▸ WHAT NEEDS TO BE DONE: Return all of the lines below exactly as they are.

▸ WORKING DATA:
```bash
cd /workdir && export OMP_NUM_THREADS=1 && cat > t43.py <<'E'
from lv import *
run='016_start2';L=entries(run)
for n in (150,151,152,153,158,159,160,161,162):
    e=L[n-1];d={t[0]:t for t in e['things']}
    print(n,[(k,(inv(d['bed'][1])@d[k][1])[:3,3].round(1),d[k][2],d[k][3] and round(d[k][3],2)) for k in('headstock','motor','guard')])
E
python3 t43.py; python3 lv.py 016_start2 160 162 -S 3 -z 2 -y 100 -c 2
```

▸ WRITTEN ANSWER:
```bash
cd /workdir && export OMP_NUM_THREADS=1 && cat > t43.py <<'E'
from lv import *
run='016_start2';L=entries(run)
for n in (150,151,152,153,158,159,160,161,162):
    e=L[n-1];d={t[0]:t for t in e['things']}
    print(n,[(k,(inv(d['bed'][1])@d[k][1])[:3,3].round(1),d[k][2],d[k][3] and round(d[k][3],2)) for k in('headstock','motor','guard')])
E
python3 t43.py; python3 lv.py 016_start2 160 162 -S 3 -z 2 -y 100 -c 2
```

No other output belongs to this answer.